(Bloomberg Business) -- The Supreme Court briefs are in, and we can now say that big business backs Obamacare.

The justices will hear oral arguments March 4 in the latest case challenging the Patient Protection and Affordable Care Act. At issue is the act’s provision of federal tax subsidies to make health insurance affordable for the less-well-off.
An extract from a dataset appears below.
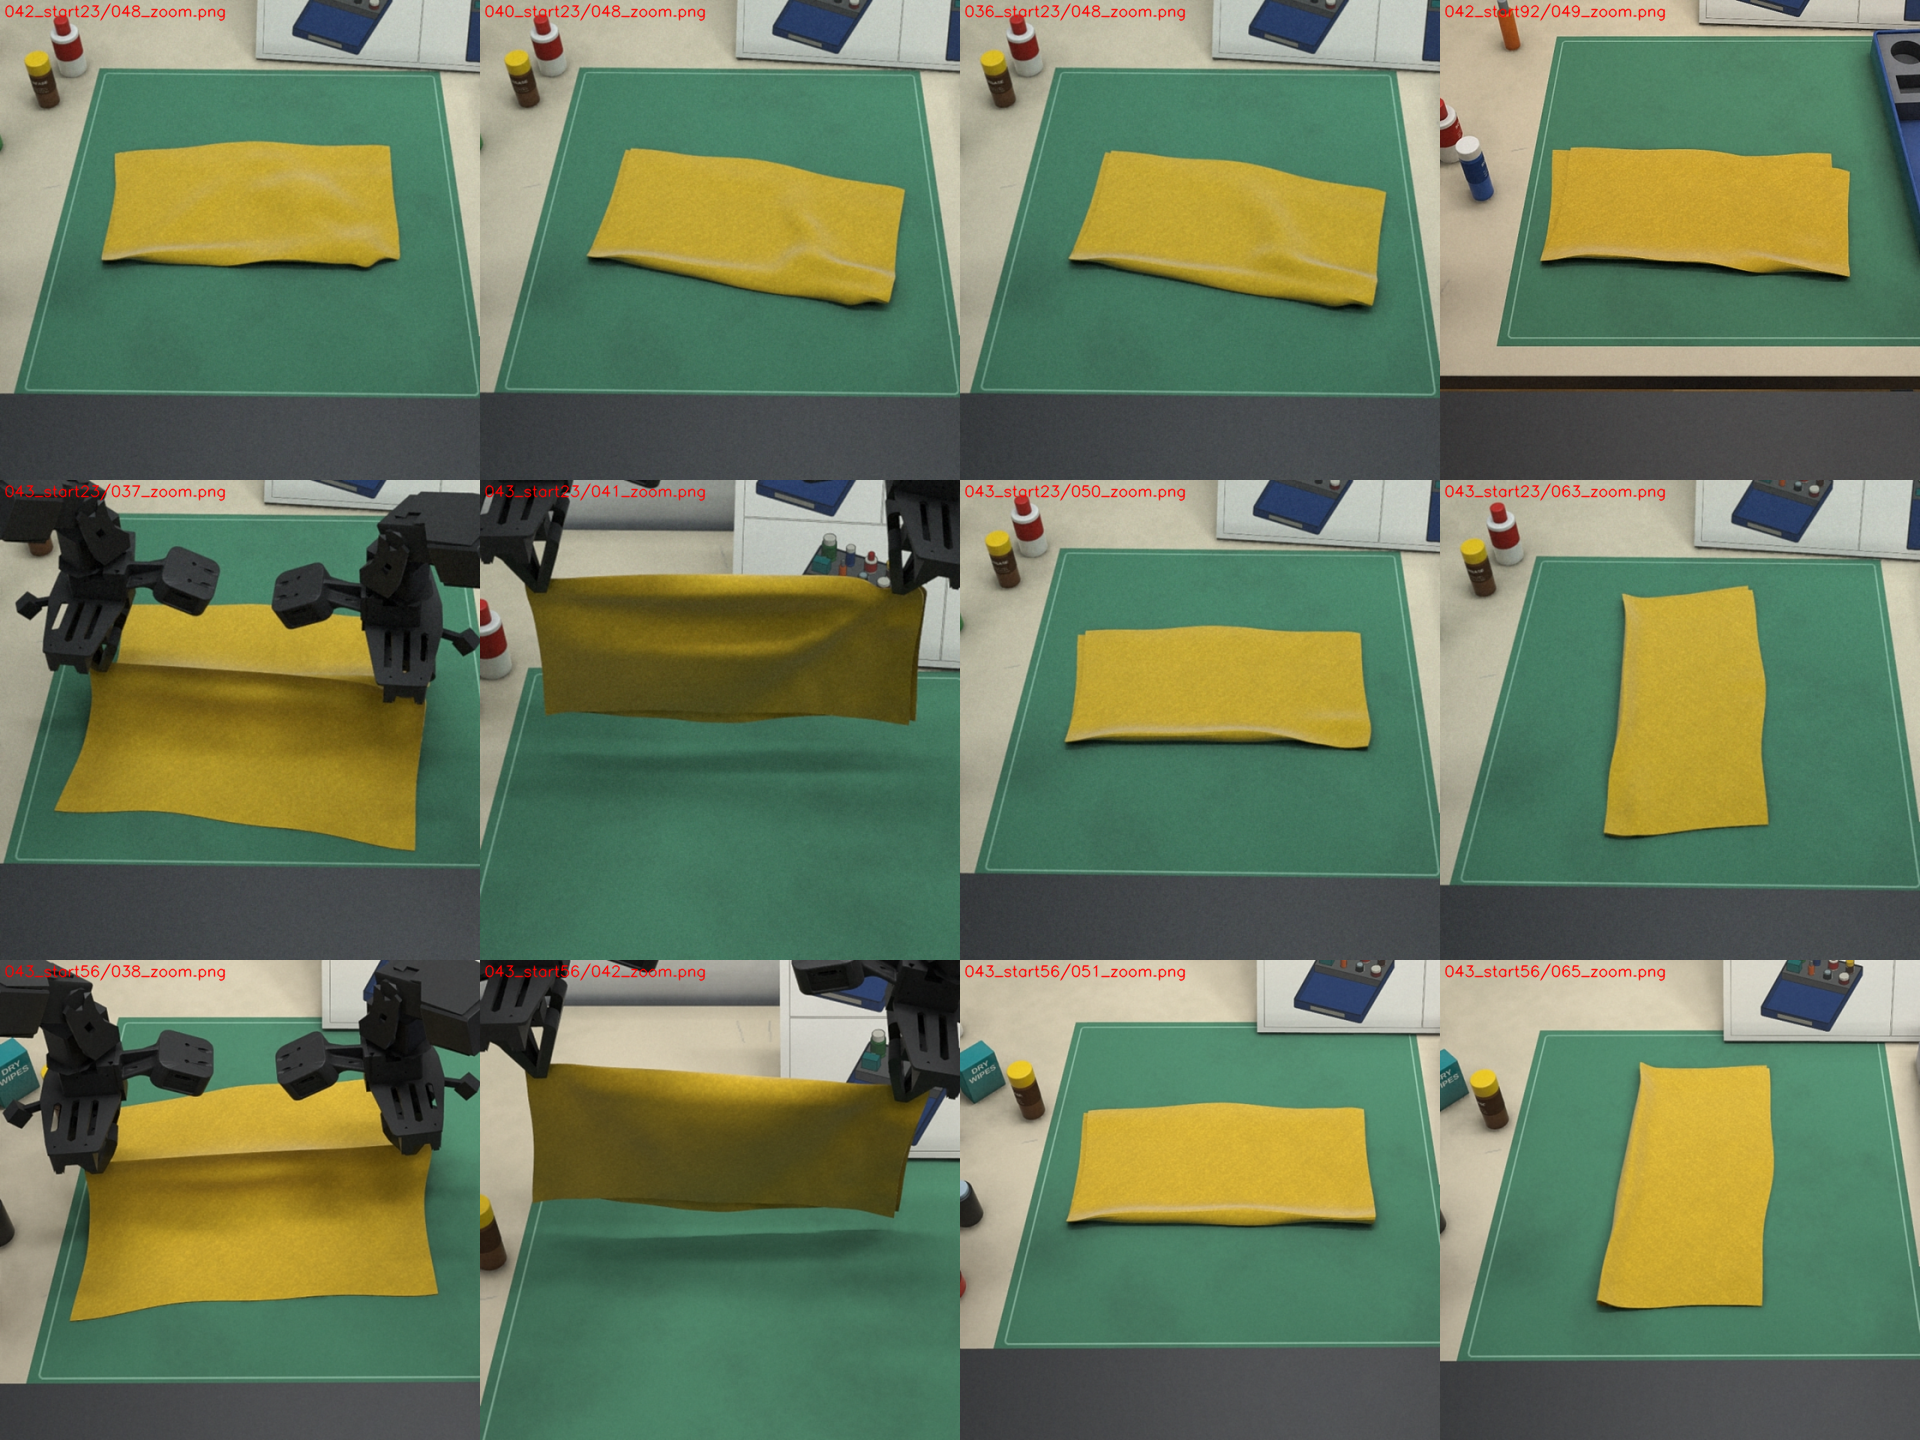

The plaintiffs are four Virginia residents who say they can’t afford coverage but claim they want to be ineligible for subsidies. If that seems like an odd position, well, ordinarily it would be. The stance becomes more understandable, though, when one peeks beneath the legal papers and sees that the plaintiffs are backed by a range of conservative and libertarian interest groups whose real goal is to cripple, if not kill, PPACA.

We’ll return to the larger agenda behind the challenge. But first, a quick observation about interest groups that aren’t urging the destruction of PPACA.

Large corporate lobbying outfits, such as the U.S. Chamber of Commerce, often file “friend of the court,” or amicus, briefs in Supreme Court cases affecting business and the economy. This time, they haven’t. The reason can be inferred from the amicus briefs of more narrowly focused insurance and health care interests that have filed to support the White House. With a significant portion of its constituency urging the justices to leave PPACA in place, the Chamber couldn’t very well join the attack. (In response to my inquiry, the Chamber promised to comment on its non-filing but hadn’t done so as of publication).

Among those filing amicus briefs defending health reform are HCA, the American Hospital Association, America’s Health Insurance Plans, the National Alliance of State Health Co-ops, the Catholic Health Association of the United States, the American Cancer Society, and the National Association of Community Health Centers. The insurance and medical industries share the administration’s goal of seeing millions more people covered because that translates into millions more customers seeking the services of carriers, hospitals, and doctors.

Beyond additional customers, health care businesses argue they also care about consumer welfare.

“We will not mince words,” the American Hospital Association declares in its brief. The plaintiffs’ position, “if accepted, would be a disaster for millions of lower- and middle-income Americans. [PPACA’s] subsidies have made it possible for more than 9 million men, women, and children to have health coverage—some for the first time in years; some, no doubt, for the first time in their lives. That coverage allows them to go to the doctor when they are sick, and to do so without fear that the resulting bill could leave them in financial distress.”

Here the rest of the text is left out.